Кажется, Шуклин тоже писал стихи, но я их не помню.
Его жена Анна Ивановна заведовала той библиотекой, где я брала книги. Эту милую женщину я описала в "Сентиментальном романе" - как она подбирает книги для Севастьянова. Описала и самое библиотеку, и свое отношение к книгам.
К тому времени я перечитала уже порядочно. Кроме тогдашнего девчоночьего чтения - всех этих Олькотт, Чарской, Бернетт, "Голубой цапли", "Сибирочек", "Лесовичек" и прочего - я прочла много из русской и мировой классики, о многом, например о "Фаусте", знала что-то понаслышке, уже не Виктора Гофмана, а Блока, Есенина, Ахматову знала наизусть.
Я была, таким образом, уже подготовлена к новой среде, более литературной, чем наша редакционная среда, к новому общению.
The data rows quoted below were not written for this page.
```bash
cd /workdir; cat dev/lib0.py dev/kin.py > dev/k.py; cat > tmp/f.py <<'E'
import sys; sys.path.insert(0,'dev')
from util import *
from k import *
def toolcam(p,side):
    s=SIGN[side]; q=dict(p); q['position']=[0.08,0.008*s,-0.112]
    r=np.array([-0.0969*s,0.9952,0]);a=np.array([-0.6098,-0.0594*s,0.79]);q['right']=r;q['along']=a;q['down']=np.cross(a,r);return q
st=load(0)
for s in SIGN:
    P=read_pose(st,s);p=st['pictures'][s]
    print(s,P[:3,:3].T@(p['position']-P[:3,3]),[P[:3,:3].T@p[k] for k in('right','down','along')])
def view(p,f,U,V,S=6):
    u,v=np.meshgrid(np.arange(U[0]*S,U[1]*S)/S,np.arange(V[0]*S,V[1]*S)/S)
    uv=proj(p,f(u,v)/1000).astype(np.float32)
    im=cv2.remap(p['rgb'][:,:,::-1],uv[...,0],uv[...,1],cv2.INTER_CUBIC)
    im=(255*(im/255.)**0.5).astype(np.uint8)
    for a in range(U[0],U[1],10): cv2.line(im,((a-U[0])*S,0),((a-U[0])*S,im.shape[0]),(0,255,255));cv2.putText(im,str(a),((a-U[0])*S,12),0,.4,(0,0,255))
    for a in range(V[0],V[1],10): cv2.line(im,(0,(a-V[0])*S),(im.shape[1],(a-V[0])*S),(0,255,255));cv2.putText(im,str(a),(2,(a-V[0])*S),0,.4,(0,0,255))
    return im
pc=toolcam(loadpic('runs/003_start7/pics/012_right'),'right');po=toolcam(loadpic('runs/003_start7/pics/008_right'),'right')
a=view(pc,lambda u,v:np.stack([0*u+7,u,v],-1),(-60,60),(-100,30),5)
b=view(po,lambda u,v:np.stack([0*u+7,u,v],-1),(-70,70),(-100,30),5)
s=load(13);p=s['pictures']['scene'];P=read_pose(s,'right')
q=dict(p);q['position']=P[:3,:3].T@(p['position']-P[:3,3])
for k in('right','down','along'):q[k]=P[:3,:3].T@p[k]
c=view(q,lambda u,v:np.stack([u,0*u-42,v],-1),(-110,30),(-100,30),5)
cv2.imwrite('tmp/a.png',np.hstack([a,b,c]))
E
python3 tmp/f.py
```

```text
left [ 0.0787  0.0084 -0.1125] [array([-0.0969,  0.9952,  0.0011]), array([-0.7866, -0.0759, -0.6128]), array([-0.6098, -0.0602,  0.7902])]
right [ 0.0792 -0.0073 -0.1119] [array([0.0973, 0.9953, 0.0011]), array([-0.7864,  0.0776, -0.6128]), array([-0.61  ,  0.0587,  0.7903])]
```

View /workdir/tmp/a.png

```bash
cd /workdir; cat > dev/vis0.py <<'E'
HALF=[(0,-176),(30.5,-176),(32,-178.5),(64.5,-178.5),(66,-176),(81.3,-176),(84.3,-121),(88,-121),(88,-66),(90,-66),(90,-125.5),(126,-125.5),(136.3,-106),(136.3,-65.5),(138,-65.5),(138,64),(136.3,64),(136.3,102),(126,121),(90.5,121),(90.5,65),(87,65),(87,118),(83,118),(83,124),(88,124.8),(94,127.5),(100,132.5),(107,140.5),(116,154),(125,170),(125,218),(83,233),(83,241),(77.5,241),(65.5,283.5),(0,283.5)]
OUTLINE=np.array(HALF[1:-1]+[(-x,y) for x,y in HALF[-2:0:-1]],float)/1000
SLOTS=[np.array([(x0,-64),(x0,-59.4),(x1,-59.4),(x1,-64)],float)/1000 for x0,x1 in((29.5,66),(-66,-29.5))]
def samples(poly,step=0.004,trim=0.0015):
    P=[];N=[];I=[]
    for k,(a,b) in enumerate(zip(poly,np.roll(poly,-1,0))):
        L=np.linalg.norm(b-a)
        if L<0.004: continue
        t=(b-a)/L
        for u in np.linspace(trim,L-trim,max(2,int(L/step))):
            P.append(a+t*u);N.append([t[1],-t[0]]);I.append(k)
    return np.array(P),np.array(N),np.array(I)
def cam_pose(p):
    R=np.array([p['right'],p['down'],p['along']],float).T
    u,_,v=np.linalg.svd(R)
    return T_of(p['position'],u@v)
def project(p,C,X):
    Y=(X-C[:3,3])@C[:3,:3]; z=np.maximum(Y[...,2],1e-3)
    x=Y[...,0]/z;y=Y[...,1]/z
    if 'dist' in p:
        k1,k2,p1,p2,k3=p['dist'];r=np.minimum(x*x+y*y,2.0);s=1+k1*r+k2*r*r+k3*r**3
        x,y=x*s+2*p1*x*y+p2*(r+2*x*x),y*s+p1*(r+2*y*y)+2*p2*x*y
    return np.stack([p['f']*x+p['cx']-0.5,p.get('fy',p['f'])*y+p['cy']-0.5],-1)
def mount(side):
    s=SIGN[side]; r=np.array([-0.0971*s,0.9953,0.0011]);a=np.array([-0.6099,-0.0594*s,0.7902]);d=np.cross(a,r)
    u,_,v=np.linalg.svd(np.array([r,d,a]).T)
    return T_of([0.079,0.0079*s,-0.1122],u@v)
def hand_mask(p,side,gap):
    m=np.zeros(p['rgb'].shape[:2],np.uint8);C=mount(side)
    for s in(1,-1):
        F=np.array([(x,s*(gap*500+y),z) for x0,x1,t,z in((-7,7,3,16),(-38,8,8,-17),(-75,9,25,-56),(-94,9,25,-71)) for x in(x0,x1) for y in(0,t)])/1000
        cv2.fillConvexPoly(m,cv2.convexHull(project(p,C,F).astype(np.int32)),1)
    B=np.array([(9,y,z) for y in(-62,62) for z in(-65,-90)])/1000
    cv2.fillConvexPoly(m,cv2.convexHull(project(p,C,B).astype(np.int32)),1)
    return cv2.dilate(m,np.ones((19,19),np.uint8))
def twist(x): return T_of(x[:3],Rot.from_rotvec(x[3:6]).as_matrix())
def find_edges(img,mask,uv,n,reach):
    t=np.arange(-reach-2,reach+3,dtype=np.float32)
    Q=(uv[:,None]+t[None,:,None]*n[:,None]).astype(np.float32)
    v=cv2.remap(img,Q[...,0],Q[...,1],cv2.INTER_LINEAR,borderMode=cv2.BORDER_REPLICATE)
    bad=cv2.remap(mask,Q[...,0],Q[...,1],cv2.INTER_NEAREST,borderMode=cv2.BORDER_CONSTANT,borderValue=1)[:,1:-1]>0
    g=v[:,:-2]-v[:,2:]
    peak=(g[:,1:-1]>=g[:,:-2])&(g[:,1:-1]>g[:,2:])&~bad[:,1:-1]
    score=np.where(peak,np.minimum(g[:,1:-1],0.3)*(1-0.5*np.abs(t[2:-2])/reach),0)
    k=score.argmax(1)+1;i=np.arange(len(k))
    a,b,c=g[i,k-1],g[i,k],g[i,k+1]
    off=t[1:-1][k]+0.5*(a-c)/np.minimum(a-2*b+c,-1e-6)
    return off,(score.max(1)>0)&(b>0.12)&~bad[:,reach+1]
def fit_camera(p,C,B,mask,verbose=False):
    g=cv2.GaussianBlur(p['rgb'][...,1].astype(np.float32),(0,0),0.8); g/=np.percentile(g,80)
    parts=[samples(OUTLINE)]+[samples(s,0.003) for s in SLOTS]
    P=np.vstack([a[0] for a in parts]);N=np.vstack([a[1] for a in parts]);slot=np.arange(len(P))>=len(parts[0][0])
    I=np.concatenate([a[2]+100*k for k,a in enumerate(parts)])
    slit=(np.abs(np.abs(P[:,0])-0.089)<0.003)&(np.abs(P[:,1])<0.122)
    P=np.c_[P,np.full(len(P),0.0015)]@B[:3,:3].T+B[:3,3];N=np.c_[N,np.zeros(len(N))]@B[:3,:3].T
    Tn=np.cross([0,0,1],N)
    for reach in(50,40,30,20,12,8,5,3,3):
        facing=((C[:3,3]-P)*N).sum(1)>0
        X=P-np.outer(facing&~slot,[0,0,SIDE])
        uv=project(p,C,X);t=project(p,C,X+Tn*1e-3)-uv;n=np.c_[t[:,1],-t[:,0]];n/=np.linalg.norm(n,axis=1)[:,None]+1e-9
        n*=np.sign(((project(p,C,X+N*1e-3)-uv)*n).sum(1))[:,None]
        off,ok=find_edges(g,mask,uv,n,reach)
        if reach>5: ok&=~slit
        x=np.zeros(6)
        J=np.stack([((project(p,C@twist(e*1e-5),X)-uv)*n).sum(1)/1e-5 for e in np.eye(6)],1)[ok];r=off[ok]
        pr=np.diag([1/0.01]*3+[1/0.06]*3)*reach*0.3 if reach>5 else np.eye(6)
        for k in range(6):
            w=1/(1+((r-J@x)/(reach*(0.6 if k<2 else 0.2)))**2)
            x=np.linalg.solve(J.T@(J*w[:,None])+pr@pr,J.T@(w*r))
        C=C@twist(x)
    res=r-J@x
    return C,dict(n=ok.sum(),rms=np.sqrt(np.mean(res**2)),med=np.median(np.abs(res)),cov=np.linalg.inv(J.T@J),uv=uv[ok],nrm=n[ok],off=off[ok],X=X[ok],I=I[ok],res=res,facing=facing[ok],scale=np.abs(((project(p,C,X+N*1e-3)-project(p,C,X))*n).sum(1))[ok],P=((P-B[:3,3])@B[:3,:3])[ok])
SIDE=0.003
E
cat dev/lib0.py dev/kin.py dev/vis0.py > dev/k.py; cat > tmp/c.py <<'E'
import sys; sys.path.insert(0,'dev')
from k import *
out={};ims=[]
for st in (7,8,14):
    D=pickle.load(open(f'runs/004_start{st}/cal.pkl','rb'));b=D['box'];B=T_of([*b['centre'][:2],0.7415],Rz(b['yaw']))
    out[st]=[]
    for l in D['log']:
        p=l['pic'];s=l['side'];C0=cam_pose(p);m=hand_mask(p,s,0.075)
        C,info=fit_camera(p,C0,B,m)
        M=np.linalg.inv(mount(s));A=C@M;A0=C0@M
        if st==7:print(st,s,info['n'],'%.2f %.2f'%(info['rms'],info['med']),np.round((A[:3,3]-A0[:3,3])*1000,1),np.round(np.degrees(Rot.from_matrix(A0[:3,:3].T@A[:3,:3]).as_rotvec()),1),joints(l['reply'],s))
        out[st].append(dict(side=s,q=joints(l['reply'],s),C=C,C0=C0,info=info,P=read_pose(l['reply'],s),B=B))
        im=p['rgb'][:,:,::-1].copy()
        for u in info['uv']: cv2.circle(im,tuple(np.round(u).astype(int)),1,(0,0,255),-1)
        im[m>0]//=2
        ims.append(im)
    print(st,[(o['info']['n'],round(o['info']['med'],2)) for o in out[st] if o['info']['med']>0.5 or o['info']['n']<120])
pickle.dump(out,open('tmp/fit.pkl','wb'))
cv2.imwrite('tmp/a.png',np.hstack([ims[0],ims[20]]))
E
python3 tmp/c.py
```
Тут начинаются новые встречи, они происходили и в редакции, и в том обсаженном розами особняке на Пушкинской улице, где, по роману, Шурка Севастьянов встречается с двумя Зоями.
В том особнячке я видела тогдашних ростовских поэтов - Володю Филова, Рюрика Ивнева, Рюрика Рокка, Сусанну Чалхушьян.
Собрание в особняке и его закрытие написаны с натуры. Под именем Югая выведен погибший впоследствии Яков Фалькнер, наружность Жени Смирновой я взяла от Ляли Орловой.
Но Ляля Орлова - это уже много позже, это - подвальчик в клубе Рабпрос (работников просвещения), куда мы, редакционные чернорабочие, не сразу решились сунуться, потому что там собирались люди, уже числившиеся или числившие себя в литературе. Мы с нашими газетными заметочками не дерзали идти туда, где читались стихи и проза почти всерьез.
Помнится, повел меня туда Арсений Старосельский, новый знакомый по газетной линии. С ним я пошла без страха оттого, что он всех в этом подвальчике знал "как облупленных", так он выражался по тогдашней моде.